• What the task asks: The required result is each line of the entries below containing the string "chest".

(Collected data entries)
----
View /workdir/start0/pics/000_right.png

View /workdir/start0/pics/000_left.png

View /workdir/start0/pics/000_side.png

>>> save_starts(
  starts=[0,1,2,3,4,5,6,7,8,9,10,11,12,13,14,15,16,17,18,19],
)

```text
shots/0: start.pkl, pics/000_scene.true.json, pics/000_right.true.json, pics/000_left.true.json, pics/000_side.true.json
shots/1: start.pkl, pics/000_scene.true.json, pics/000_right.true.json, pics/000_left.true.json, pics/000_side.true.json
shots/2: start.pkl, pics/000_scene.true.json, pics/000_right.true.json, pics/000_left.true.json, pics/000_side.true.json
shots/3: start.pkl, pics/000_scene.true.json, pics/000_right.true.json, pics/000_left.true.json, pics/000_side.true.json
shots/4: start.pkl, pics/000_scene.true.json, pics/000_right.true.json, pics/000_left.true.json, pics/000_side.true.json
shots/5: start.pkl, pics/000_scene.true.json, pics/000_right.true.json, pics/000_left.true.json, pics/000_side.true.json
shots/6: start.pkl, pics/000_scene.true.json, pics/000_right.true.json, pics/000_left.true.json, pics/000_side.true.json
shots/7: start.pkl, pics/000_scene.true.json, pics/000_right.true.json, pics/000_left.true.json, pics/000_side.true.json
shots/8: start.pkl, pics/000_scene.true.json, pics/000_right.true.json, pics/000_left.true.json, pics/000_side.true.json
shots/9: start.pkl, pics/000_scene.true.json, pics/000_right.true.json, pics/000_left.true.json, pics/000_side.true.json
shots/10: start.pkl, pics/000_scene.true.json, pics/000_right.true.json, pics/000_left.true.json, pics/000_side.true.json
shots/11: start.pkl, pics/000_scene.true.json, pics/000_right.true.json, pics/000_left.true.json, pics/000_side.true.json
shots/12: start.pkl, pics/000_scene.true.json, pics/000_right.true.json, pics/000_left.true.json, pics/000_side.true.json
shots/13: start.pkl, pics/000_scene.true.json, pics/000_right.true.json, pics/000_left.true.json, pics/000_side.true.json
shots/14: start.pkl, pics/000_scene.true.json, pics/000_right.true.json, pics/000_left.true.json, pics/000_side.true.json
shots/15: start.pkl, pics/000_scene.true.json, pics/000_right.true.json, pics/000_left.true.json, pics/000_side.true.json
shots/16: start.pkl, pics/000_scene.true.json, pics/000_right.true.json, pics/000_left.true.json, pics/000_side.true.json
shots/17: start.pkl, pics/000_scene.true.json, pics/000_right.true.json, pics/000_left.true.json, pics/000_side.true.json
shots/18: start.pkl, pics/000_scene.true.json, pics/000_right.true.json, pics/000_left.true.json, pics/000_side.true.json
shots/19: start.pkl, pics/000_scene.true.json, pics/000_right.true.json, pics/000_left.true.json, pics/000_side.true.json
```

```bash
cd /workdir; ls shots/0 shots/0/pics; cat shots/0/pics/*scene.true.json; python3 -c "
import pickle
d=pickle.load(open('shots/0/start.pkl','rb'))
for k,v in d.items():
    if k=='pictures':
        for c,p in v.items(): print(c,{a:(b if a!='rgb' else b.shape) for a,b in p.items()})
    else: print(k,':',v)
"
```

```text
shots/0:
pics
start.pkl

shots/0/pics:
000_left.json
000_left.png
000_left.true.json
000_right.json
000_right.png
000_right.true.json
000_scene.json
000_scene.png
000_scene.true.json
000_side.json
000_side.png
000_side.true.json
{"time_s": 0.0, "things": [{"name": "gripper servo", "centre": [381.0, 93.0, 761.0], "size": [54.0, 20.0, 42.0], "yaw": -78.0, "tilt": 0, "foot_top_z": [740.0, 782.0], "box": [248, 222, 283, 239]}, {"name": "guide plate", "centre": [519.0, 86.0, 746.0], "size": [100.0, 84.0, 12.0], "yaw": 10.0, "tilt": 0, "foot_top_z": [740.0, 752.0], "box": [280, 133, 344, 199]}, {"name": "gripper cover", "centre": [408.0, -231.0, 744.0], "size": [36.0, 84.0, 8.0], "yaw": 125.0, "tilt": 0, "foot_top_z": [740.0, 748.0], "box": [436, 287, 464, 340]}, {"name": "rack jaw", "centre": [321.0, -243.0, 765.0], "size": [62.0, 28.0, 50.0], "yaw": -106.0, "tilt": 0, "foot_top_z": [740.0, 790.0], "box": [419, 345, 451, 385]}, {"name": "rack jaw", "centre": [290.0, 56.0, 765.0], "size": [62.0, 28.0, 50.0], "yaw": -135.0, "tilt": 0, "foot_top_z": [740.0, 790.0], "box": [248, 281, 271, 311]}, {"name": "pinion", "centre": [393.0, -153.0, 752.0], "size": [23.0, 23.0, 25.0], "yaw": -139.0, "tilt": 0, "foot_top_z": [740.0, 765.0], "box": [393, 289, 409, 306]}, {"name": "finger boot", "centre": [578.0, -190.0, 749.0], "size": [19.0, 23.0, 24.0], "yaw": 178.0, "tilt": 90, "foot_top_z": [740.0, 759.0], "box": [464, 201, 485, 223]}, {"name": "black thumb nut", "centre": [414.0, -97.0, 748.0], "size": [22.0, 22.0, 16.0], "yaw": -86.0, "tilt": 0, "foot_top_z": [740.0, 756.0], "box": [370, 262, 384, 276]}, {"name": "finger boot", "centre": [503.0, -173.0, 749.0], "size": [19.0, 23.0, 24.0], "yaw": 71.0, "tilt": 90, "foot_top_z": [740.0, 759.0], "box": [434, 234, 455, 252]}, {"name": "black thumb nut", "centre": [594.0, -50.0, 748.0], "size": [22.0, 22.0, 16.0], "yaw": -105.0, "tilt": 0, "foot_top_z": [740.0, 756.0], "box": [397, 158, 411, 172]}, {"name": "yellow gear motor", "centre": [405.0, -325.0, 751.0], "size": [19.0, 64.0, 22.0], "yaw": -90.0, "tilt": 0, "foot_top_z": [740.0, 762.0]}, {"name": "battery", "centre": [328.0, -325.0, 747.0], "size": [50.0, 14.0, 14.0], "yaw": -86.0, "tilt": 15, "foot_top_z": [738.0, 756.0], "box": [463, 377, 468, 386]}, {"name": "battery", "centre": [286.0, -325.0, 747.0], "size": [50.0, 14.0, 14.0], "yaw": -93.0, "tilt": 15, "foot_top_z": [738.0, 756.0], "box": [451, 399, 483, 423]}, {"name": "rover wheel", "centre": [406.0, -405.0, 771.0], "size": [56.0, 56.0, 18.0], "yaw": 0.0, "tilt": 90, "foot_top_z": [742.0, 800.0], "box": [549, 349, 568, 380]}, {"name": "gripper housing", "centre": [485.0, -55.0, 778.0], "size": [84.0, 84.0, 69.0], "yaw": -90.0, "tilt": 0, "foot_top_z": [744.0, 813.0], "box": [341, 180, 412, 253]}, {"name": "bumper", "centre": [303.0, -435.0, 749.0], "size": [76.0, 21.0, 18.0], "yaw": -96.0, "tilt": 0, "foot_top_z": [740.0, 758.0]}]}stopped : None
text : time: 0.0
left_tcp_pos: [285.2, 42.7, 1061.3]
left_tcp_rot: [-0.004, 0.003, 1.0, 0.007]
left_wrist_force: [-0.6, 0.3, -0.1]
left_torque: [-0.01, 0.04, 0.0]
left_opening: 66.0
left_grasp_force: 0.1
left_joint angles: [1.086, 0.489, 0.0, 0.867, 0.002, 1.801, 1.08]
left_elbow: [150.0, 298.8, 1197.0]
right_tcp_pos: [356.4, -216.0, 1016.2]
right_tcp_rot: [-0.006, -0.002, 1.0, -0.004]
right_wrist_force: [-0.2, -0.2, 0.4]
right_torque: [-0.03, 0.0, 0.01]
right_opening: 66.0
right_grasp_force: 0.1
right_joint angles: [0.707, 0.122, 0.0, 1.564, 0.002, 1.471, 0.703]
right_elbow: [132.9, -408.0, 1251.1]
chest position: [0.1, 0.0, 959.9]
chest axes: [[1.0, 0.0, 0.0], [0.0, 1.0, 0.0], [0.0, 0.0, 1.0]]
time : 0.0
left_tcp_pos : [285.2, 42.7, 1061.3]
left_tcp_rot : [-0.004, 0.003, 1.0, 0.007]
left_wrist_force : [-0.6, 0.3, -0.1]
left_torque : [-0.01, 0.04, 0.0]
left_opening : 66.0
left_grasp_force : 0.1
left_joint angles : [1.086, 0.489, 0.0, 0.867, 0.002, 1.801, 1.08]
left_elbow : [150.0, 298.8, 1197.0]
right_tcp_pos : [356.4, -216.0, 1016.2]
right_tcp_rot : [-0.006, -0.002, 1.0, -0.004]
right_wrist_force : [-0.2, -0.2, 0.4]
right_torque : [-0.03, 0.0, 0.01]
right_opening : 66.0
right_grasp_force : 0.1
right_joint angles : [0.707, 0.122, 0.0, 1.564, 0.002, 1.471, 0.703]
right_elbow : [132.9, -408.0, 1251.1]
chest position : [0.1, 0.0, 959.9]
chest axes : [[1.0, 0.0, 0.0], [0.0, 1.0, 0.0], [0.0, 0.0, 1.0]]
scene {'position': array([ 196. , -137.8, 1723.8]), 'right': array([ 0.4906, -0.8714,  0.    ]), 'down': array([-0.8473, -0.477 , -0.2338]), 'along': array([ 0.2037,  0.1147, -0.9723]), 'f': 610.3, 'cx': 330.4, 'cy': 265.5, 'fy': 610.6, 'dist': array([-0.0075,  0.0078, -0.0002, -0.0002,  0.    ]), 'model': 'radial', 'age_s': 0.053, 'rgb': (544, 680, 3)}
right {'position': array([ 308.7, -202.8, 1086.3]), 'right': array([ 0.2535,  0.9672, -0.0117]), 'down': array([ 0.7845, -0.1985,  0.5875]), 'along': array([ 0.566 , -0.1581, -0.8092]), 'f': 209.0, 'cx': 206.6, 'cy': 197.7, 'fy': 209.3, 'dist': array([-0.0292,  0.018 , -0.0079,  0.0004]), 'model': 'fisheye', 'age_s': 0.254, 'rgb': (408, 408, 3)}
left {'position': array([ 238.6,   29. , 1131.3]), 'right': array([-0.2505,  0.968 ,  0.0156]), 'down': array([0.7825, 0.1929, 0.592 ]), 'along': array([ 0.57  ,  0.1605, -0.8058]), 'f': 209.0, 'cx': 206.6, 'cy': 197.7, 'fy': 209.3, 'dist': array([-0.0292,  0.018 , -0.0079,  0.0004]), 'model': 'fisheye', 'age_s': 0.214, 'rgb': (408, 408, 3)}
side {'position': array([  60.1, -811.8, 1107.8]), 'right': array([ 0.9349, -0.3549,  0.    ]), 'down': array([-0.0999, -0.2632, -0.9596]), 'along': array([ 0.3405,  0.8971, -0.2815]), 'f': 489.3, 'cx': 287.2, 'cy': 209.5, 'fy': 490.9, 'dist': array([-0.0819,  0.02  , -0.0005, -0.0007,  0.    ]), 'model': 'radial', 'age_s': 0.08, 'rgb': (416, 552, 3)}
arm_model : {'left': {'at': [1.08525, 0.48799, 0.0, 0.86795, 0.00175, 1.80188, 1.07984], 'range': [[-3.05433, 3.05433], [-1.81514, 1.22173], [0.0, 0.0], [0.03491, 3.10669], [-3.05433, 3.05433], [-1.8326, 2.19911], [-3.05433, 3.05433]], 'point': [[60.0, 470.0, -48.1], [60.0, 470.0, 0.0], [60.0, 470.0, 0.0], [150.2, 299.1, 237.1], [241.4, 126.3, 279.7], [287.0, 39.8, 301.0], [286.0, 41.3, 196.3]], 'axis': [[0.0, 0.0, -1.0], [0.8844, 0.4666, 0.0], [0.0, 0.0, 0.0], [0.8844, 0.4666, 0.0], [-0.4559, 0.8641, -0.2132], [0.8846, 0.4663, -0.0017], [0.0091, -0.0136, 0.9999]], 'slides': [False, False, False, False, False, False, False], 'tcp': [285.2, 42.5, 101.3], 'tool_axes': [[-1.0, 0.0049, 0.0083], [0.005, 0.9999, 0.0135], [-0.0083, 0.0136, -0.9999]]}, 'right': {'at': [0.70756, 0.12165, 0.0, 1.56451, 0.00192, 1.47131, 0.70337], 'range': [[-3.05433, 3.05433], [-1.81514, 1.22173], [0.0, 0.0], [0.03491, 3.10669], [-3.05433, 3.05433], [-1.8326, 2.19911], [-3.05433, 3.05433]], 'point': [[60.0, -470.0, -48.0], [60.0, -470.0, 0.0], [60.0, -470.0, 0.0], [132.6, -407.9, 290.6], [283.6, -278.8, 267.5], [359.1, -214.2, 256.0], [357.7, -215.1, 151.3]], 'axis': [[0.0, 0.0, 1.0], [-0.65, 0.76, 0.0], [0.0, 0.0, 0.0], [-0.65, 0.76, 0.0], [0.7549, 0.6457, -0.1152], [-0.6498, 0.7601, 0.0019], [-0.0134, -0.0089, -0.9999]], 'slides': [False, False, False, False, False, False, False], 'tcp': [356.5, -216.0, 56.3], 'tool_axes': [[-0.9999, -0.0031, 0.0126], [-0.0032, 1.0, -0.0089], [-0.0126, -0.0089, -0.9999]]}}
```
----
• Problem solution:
chest position: [0.1, 0.0, 959.9]
chest axes: [[1.0, 0.0, 0.0], [0.0, 1.0, 0.0], [0.0, 0.0, 1.0]]
chest position : [0.1, 0.0, 959.9]
chest axes : [[1.0, 0.0, 0.0], [0.0, 1.0, 0.0], [0.0, 0.0, 1.0]]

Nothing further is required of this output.